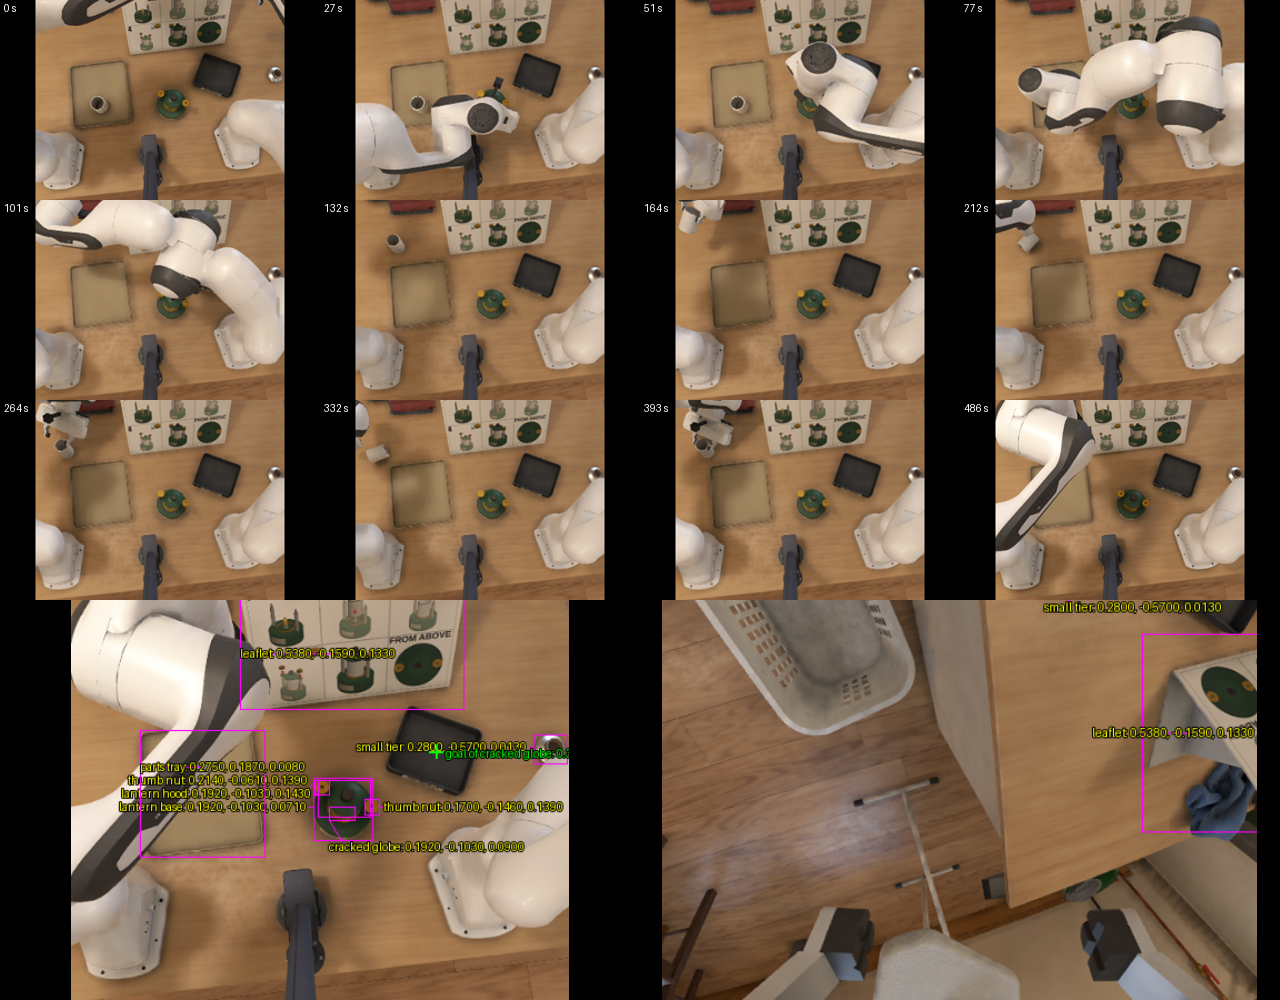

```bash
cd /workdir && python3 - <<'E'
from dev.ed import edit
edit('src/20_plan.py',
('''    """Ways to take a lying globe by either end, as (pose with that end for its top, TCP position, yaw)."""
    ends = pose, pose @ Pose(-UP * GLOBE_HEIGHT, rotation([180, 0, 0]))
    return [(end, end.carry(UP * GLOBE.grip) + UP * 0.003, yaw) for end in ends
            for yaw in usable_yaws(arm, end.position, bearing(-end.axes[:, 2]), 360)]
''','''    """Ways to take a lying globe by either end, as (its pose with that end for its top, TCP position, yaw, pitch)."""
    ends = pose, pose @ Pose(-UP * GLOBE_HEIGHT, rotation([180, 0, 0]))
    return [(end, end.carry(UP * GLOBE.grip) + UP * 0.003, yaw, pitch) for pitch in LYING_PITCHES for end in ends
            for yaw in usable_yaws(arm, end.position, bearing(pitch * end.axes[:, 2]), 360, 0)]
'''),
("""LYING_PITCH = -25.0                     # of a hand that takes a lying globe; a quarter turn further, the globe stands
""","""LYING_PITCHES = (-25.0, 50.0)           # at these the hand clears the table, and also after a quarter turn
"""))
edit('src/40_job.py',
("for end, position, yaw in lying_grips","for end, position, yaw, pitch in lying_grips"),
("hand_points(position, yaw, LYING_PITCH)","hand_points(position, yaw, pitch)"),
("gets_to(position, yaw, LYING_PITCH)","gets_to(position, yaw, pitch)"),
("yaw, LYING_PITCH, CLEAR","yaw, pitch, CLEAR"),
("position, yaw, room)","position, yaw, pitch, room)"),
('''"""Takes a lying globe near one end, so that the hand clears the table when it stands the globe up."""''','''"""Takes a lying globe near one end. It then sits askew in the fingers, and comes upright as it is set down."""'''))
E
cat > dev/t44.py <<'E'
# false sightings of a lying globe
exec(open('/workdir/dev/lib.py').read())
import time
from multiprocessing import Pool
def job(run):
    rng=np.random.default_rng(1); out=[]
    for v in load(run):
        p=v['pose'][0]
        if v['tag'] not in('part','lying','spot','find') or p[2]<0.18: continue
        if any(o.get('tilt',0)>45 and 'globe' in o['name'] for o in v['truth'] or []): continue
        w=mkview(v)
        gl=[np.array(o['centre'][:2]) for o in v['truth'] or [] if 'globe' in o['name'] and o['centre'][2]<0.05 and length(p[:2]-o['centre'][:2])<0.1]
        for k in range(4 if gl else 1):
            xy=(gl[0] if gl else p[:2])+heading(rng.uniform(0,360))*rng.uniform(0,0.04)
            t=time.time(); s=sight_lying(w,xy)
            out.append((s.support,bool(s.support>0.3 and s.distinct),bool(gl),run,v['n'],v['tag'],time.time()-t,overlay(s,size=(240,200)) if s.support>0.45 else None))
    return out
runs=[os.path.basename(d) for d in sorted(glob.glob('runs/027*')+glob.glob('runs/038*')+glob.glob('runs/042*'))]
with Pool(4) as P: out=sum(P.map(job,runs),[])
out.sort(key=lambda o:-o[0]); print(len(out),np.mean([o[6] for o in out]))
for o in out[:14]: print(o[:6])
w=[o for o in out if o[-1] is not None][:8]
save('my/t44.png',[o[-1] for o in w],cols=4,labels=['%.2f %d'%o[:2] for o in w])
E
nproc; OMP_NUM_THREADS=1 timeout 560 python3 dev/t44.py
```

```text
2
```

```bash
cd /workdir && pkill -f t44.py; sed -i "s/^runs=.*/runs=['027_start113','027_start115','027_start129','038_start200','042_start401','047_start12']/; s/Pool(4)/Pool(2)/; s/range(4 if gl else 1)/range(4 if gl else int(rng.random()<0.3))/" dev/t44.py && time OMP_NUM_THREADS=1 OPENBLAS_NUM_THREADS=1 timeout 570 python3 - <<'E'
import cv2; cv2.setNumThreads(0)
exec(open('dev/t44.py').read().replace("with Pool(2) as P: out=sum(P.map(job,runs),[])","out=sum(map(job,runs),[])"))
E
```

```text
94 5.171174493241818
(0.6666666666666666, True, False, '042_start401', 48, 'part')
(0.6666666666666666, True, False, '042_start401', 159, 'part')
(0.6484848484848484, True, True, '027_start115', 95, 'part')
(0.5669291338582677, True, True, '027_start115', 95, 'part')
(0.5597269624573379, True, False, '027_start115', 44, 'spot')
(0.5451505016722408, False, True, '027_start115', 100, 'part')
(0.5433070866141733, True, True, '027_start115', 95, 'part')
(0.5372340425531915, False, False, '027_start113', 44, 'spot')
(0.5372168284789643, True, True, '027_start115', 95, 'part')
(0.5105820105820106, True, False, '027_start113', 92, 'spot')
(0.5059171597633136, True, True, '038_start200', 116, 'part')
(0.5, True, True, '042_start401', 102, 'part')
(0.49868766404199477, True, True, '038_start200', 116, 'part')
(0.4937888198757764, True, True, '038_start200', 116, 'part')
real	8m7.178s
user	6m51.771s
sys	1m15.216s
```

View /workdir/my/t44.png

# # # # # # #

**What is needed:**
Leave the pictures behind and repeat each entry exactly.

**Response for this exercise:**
```bash
cd /workdir && python3 - <<'E'
from dev.ed import edit
edit('src/20_plan.py',
('''    """Ways to take a lying globe by either end, as (pose with that end for its top, TCP position, yaw)."""
    ends = pose, pose @ Pose(-UP * GLOBE_HEIGHT, rotation([180, 0, 0]))
    return [(end, end.carry(UP * GLOBE.grip) + UP * 0.003, yaw) for end in ends
            for yaw in usable_yaws(arm, end.position, bearing(-end.axes[:, 2]), 360)]
''','''    """Ways to take a lying globe by either end, as (its pose with that end for its top, TCP position, yaw, pitch)."""
    ends = pose, pose @ Pose(-UP * GLOBE_HEIGHT, rotation([180, 0, 0]))
    return [(end, end.carry(UP * GLOBE.grip) + UP * 0.003, yaw, pitch) for pitch in LYING_PITCHES for end in ends
            for yaw in usable_yaws(arm, end.position, bearing(pitch * end.axes[:, 2]), 360, 0)]
'''),
("""LYING_PITCH = -25.0                     # of a hand that takes a lying globe; a quarter turn further, the globe stands
""","""LYING_PITCHES = (-25.0, 50.0)           # at these the hand clears the table, and also after a quarter turn
"""))
edit('src/40_job.py',
("for end, position, yaw in lying_grips","for end, position, yaw, pitch in lying_grips"),
("hand_points(position, yaw, LYING_PITCH)","hand_points(position, yaw, pitch)"),
("gets_to(position, yaw, LYING_PITCH)","gets_to(position, yaw, pitch)"),
("yaw, LYING_PITCH, CLEAR","yaw, pitch, CLEAR"),
("position, yaw, room)","position, yaw, pitch, room)"),
('''"""Takes a lying globe near one end, so that the hand clears the table when it stands the globe up."""''','''"""Takes a lying globe near one end. It then sits askew in the fingers, and comes upright as it is set down."""'''))
E
cat > dev/t44.py <<'E'
# false sightings of a lying globe
exec(open('/workdir/dev/lib.py').read())
import time
from multiprocessing import Pool
def job(run):
    rng=np.random.default_rng(1); out=[]
    for v in load(run):
        p=v['pose'][0]
        if v['tag'] not in('part','lying','spot','find') or p[2]<0.18: continue
        if any(o.get('tilt',0)>45 and 'globe' in o['name'] for o in v['truth'] or []): continue
        w=mkview(v)
        gl=[np.array(o['centre'][:2]) for o in v['truth'] or [] if 'globe' in o['name'] and o['centre'][2]<0.05 and length(p[:2]-o['centre'][:2])<0.1]
        for k in range(4 if gl else 1):
            xy=(gl[0] if gl else p[:2])+heading(rng.uniform(0,360))*rng.uniform(0,0.04)
            t=time.time(); s=sight_lying(w,xy)
            out.append((s.support,bool(s.support>0.3 and s.distinct),bool(gl),run,v['n'],v['tag'],time.time()-t,overlay(s,size=(240,200)) if s.support>0.45 else None))
    return out
runs=[os.path.basename(d) for d in sorted(glob.glob('runs/027*')+glob.glob('runs/038*')+glob.glob('runs/042*'))]
with Pool(4) as P: out=sum(P.map(job,runs),[])
out.sort(key=lambda o:-o[0]); print(len(out),np.mean([o[6] for o in out]))
for o in out[:14]: print(o[:6])
w=[o for o in out if o[-1] is not None][:8]
save('my/t44.png',[o[-1] for o in w],cols=4,labels=['%.2f %d'%o[:2] for o in w])
E
nproc; OMP_NUM_THREADS=1 timeout 560 python3 dev/t44.py
```

```text
2
```

```bash
cd /workdir && pkill -f t44.py; sed -i "s/^runs=.*/runs=['027_start113','027_start115','027_start129','038_start200','042_start401','047_start12']/; s/Pool(4)/Pool(2)/; s/range(4 if gl else 1)/range(4 if gl else int(rng.random()<0.3))/" dev/t44.py && time OMP_NUM_THREADS=1 OPENBLAS_NUM_THREADS=1 timeout 570 python3 - <<'E'
import cv2; cv2.setNumThreads(0)
exec(open('dev/t44.py').read().replace("with Pool(2) as P: out=sum(P.map(job,runs),[])","out=sum(map(job,runs),[])"))
E
```

```text
94 5.171174493241818
(0.6666666666666666, True, False, '042_start401', 48, 'part')
(0.6666666666666666, True, False, '042_start401', 159, 'part')
(0.6484848484848484, True, True, '027_start115', 95, 'part')
(0.5669291338582677, True, True, '027_start115', 95, 'part')
(0.5597269624573379, True, False, '027_start115', 44, 'spot')
(0.5451505016722408, False, True, '027_start115', 100, 'part')
(0.5433070866141733, True, True, '027_start115', 95, 'part')
(0.5372340425531915, False, False, '027_start113', 44, 'spot')
(0.5372168284789643, True, True, '027_start115', 95, 'part')
(0.5105820105820106, True, False, '027_start113', 92, 'spot')
(0.5059171597633136, True, True, '038_start200', 116, 'part')
(0.5, True, True, '042_start401', 102, 'part')
(0.49868766404199477, True, True, '038_start200', 116, 'part')
(0.4937888198757764, True, True, '038_start200', 116, 'part')
real	8m7.178s
user	6m51.771s
sys	1m15.216s
```

View /workdir/my/t44.png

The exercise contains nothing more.